Я взял картину, снова укутал ее холстиной, от которой несло скипидаром, и под печальным Лилиным взглядом убрал ее на антресоли. Потом я поцеловал Лильку, закрылся в ванной, вынул из револьвера пули, присел на эмалированный край, вложил дуло между зубов и щелкнул. У меня в башке загудело, как в колоколе. А Лилька тут же постучала в дверь и таким голосом велела мне выходить, что я едва не забыл патроны около стаканчика с нашими зубными щетками.
Она обнимала меня, целовала и плакала, а я боялся, что она нащупает револьвер. Потом откинула голову назад и спросила: „Как ты относишься к гордым девушкам, Перстницкий? Вот оно что. Ну, плохи тогда мои дела. А я все-таки скажу: бери меня в жены, Перстницкий, не пожалеешь“.
– Козлина, – задумчиво сказал Геннадий с Сенной. – Ты бы лучше один патрончик в барабане оставил.
– Ты прав. Из этой истории я мог выйти только так. Но мы поженились. Самое интересное, что все эти кольца и печати в паспортах утешили меня – лучше и не надо. А револьвер я продал подальше от греха. Но вот что я вам, мужики, скажу: оружейные деньги я завернул в бумажку и спрятал, как будто это не деньги, а все еще пистолет. И вот я сначала это сделал, а потом оно до меня дошло.

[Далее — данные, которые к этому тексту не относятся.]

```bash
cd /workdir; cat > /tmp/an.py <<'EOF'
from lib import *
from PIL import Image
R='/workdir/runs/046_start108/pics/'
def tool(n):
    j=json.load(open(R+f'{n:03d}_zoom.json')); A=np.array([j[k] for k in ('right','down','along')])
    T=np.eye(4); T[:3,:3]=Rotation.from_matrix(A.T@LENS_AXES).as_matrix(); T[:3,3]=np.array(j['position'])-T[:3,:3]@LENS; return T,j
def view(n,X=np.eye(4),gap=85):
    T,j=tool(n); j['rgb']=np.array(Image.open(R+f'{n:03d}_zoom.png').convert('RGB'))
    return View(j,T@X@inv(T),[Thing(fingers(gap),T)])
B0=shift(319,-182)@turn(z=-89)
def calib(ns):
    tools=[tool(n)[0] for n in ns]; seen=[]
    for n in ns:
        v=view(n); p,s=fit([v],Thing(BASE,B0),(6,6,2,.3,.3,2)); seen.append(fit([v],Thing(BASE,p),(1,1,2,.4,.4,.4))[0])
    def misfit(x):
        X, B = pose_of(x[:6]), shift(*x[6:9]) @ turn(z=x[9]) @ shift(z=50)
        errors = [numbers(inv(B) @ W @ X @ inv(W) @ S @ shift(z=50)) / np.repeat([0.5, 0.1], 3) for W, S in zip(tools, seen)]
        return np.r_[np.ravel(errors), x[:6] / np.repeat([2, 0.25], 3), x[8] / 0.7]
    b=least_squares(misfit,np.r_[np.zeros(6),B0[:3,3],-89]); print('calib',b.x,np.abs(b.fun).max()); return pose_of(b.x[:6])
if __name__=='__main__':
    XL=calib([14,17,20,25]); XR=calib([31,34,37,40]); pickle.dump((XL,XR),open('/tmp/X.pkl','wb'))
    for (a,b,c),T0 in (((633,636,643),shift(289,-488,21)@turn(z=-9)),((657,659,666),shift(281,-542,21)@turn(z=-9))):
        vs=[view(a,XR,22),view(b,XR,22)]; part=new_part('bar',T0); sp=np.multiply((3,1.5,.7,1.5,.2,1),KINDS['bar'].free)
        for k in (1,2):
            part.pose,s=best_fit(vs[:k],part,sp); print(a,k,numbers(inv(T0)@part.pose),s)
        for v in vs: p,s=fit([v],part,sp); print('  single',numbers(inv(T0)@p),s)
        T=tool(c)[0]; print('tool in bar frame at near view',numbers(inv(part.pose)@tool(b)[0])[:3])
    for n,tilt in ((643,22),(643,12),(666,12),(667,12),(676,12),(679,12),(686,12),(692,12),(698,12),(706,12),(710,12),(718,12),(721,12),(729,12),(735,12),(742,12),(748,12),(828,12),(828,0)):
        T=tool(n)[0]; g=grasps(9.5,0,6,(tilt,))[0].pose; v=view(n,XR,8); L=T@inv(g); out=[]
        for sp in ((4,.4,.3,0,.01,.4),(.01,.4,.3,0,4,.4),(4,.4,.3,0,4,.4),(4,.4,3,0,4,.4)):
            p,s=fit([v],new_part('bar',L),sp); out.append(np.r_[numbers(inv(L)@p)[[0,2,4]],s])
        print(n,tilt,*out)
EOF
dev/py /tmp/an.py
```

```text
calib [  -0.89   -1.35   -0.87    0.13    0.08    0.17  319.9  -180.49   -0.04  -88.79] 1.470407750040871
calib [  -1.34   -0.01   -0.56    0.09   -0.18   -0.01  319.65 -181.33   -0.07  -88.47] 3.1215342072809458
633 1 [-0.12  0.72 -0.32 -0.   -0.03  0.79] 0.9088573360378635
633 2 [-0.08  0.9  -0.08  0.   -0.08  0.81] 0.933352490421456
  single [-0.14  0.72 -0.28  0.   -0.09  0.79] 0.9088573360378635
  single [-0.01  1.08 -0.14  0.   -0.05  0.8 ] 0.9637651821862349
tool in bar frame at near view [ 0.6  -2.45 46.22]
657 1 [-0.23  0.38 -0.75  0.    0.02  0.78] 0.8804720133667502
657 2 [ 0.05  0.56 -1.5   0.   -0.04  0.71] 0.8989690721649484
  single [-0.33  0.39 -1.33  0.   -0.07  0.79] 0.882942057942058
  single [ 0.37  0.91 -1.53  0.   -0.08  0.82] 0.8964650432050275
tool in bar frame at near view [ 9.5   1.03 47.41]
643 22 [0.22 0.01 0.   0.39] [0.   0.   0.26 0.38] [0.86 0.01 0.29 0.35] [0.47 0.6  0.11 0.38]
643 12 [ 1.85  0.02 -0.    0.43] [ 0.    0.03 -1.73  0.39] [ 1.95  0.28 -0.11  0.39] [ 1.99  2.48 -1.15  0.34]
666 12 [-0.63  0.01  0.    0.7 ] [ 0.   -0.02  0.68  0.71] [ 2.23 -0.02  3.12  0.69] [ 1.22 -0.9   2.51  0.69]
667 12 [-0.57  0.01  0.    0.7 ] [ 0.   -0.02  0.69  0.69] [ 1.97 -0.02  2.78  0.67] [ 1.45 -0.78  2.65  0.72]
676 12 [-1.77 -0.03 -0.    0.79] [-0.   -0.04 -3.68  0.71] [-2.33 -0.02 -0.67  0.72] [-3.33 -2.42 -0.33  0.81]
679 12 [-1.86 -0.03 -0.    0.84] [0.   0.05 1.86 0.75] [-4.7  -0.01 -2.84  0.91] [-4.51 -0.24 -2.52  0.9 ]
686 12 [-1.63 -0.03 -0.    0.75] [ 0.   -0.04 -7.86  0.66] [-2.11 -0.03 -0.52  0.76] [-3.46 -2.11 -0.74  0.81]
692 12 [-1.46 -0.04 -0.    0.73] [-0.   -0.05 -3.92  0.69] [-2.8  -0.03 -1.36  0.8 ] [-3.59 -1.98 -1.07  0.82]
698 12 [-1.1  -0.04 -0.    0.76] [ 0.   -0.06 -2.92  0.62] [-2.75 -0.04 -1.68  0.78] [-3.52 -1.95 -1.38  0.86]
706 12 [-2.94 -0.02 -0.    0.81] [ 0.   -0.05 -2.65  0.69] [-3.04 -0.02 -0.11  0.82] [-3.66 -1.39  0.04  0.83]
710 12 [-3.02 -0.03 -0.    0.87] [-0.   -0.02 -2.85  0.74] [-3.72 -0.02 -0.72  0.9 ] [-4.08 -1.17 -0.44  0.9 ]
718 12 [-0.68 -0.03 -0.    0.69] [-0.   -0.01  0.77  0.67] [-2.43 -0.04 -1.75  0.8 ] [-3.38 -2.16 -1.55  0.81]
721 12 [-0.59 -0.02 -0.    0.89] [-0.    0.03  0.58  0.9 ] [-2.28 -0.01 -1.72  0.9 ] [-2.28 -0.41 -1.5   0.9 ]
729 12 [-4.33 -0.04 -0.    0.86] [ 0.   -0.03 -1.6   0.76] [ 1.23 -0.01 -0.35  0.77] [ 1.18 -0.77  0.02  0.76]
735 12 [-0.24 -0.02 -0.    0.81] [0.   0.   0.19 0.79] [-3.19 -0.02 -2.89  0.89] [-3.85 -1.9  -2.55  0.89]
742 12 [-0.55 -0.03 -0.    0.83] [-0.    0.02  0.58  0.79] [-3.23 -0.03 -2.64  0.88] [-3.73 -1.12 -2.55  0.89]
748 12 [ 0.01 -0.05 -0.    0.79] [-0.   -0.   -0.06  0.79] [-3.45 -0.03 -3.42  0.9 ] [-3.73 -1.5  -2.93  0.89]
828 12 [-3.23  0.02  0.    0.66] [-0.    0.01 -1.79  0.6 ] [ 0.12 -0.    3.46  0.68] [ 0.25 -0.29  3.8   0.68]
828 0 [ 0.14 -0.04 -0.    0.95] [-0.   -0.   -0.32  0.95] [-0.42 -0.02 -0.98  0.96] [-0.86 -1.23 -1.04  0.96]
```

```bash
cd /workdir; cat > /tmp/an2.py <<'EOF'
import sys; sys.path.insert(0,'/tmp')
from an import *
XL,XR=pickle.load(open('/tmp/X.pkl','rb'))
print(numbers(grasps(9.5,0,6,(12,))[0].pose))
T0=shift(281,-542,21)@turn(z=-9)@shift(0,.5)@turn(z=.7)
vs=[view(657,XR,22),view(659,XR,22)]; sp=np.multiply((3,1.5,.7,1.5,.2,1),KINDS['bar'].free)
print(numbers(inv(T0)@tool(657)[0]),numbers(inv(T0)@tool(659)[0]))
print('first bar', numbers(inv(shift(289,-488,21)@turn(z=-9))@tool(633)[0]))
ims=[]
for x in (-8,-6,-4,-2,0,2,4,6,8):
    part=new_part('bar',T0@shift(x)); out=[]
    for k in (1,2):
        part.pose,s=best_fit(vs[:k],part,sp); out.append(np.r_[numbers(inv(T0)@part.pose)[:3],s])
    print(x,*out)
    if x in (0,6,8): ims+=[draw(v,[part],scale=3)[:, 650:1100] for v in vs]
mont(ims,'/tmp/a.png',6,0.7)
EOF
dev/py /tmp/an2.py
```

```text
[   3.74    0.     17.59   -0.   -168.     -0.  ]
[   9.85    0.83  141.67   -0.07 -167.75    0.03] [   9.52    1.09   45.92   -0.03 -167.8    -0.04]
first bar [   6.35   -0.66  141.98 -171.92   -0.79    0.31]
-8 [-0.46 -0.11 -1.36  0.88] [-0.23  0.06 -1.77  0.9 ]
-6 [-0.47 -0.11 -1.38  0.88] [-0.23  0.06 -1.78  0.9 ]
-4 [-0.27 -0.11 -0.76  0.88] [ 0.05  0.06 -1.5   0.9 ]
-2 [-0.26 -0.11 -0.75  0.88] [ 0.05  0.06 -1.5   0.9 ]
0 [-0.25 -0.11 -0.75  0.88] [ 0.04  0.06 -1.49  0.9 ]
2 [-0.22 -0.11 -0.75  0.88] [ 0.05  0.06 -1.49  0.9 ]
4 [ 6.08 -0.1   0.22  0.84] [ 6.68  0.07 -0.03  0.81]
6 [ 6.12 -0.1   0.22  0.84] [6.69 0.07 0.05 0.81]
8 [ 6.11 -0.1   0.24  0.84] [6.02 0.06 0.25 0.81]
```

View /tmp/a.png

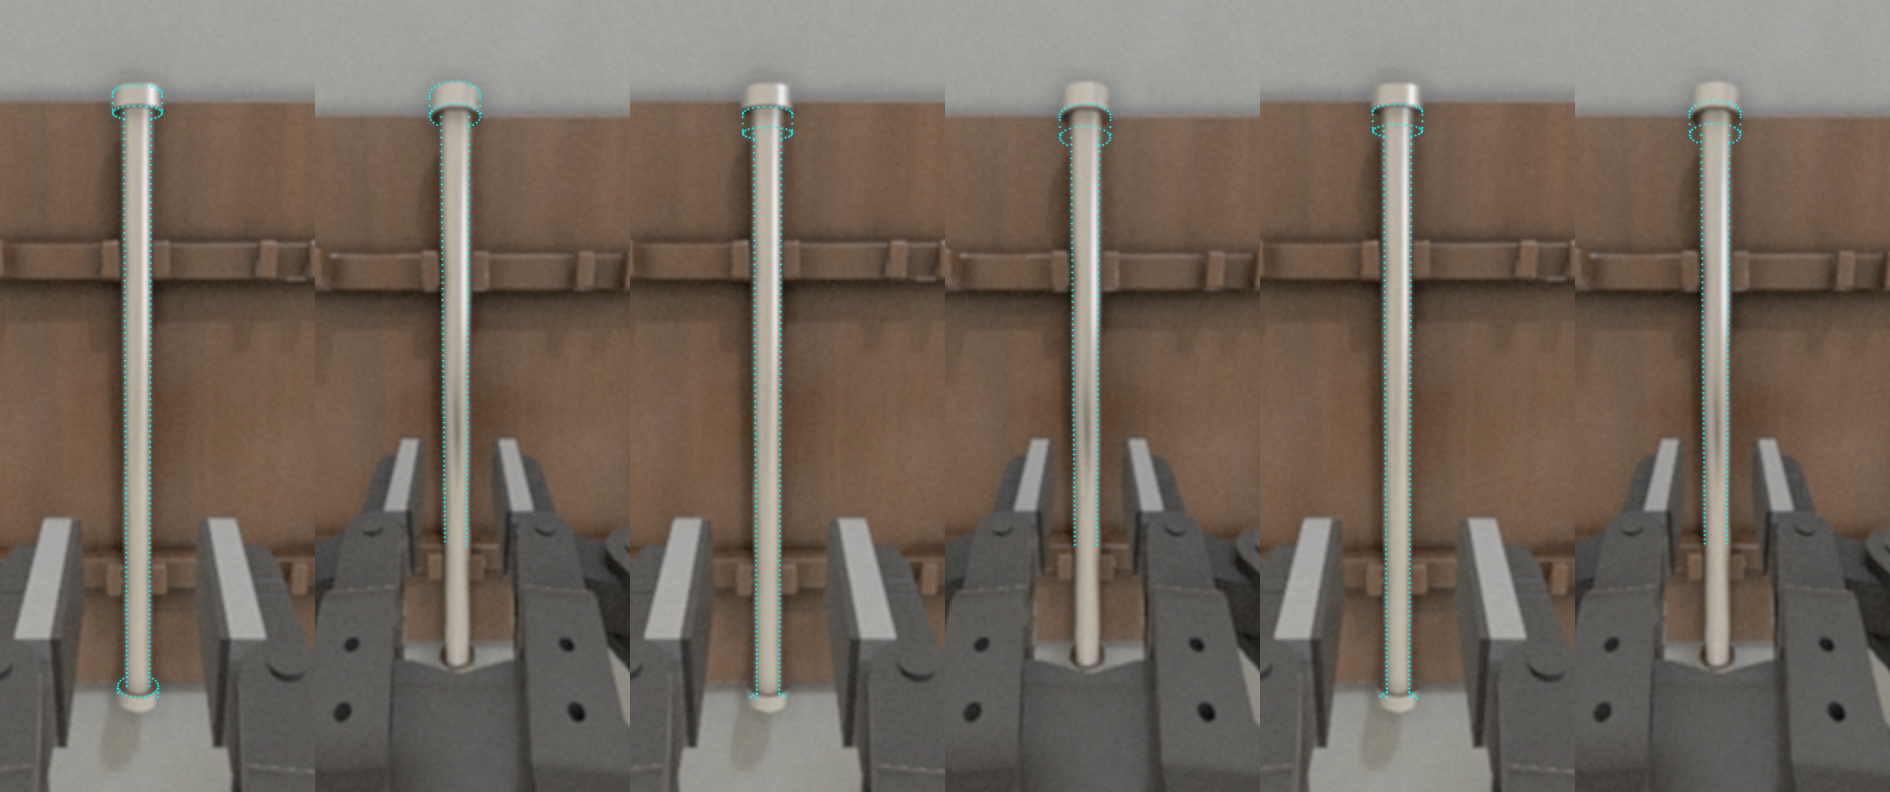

А все-таки мы с Лилькой жили классно! Она тогда как будто очнулась, а мне ничего больше и не нужно было. Свободными вечерами мы с ней ходили по городу, а как-то она растолкала меня в пять утра, и в шесть мы уже были у Спаса на крови. Это был ледяной май, казалось, на город вот-вот посыплется жесткий, как пшено, нетающий снег. Мы с ней оба были синие от холода и целовались как заведенные. Вдруг Лиля оторвалась от меня и сказала: „Ванька, а почему у нас не было свадьбы?“ – „Недосуг, барыня!“ – „Значит, будет теперь“, – сказала она.